Rise in UK consumer credit points to economic uptick in November

Household borrowing in November increased for the first time since the start of the pandemic, according to official data, pointing to a possible strengthening of the economy prior to the spread of the Omicron coronavirus variant.

Consumer credit data from the Bank of England showed a rise of £1.2bn in net borrowing in the penultimate month of 2021, pushing total credit up 0.4 per cent on the same month the previous year, marking the first increase in the annual rate since March 2020, when coronavirus hit the UK.

This was above the £800m in net borrowing forecast by economists polled by Reuters with credit card spending, which made up the bulk of figure, the strongest since July 2020.

The resumption in household borrowing was hailed as a signal of growing economic momentum in November, after a lacklustre performance the previous month. “The healthy rise in consumer credit in November adds to evidence that economic activity strengthened in the middle of Q4,” said Bethany Beckett, UK economist at Capital Economics.

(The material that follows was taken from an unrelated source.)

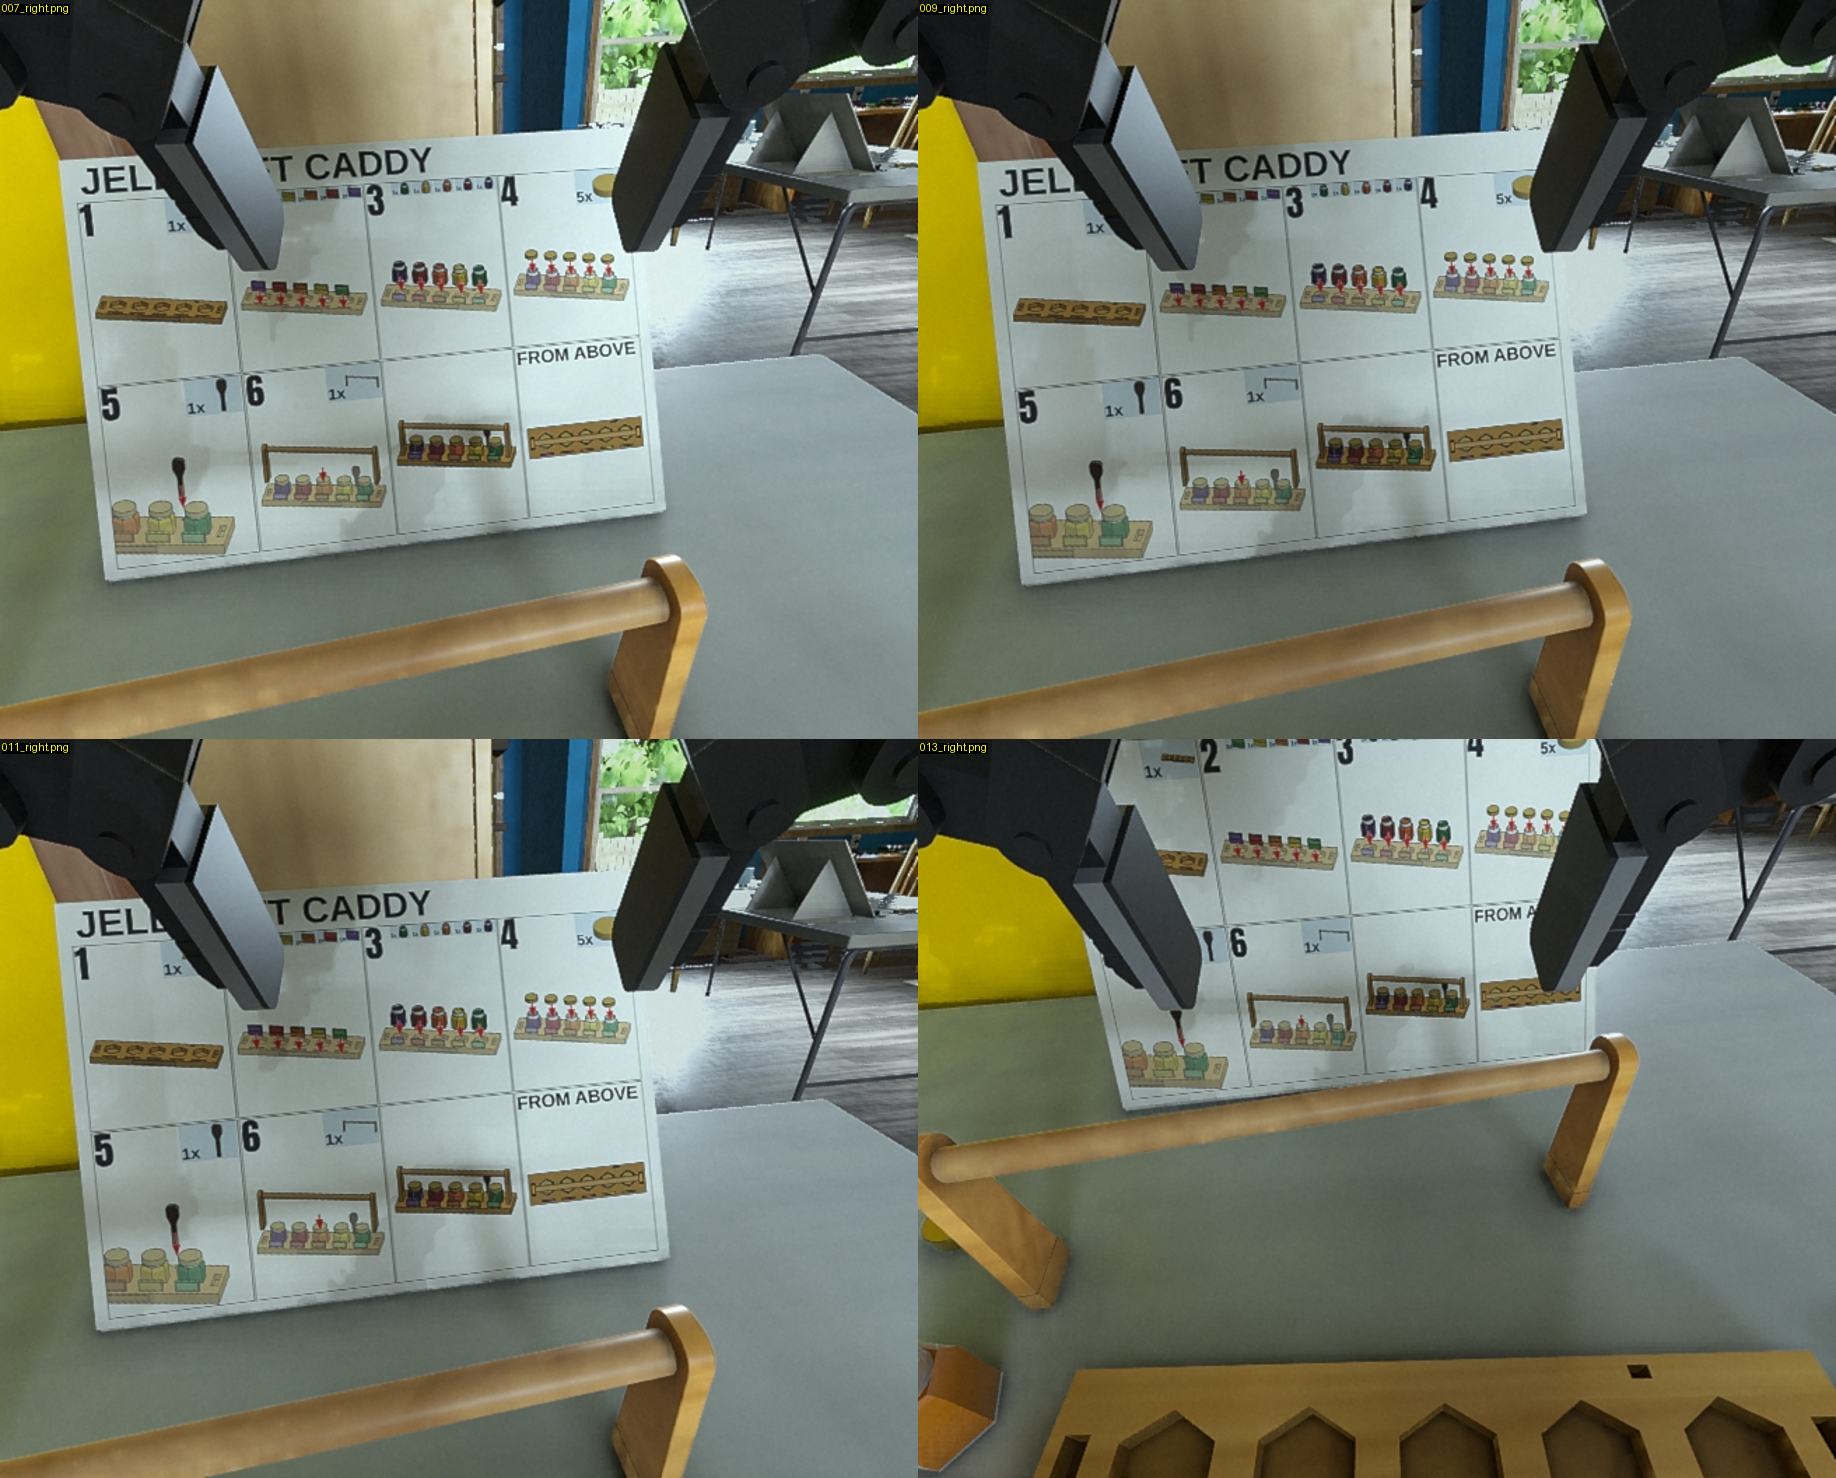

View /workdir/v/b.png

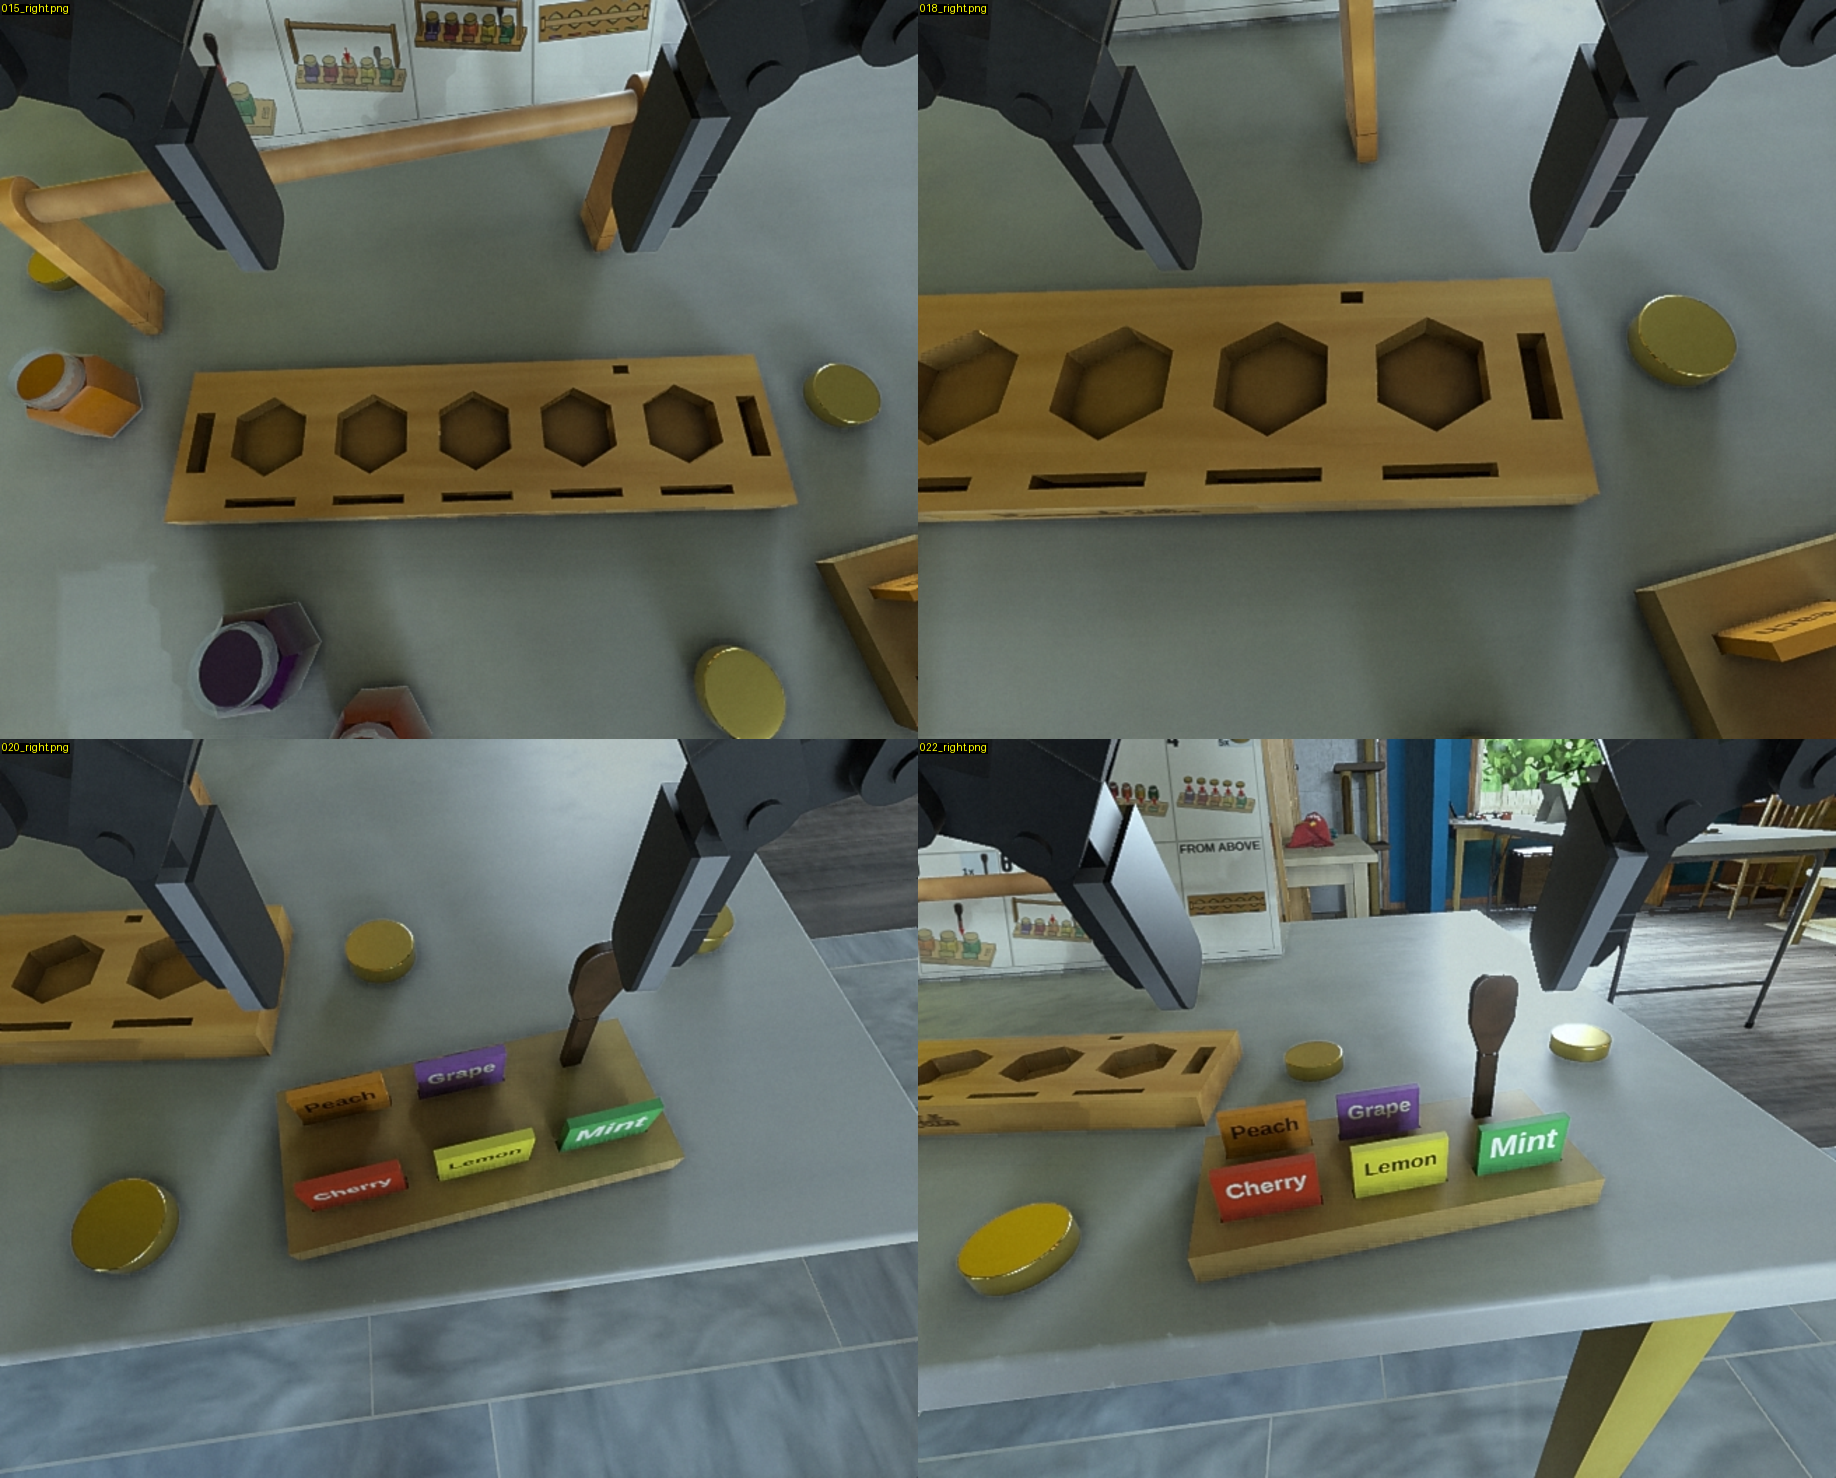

The BoE data showed that the level of households savings fell in November with £4.5bn deposited with banks and building societies. This is less than half the monthly average of £11.2bn in the 12 months to October 2021. It is also below pre-pandemic levels: in the 12 months to February 2020 the average saving level was £5.5bn.

But some economists cautioned that rising inflation was likely to be driving the rebound in consumer credit. In November, UK consumer prices rose to a decade high of 5.1 per cent.

“This downshift [in savings] appears to reflect households’ attempt to sustain real consumption while inflation is soaring, rather than a rapidly strengthening recovery,” said Samuel Tombs, chief UK economist at Pantheon Macroeconomics.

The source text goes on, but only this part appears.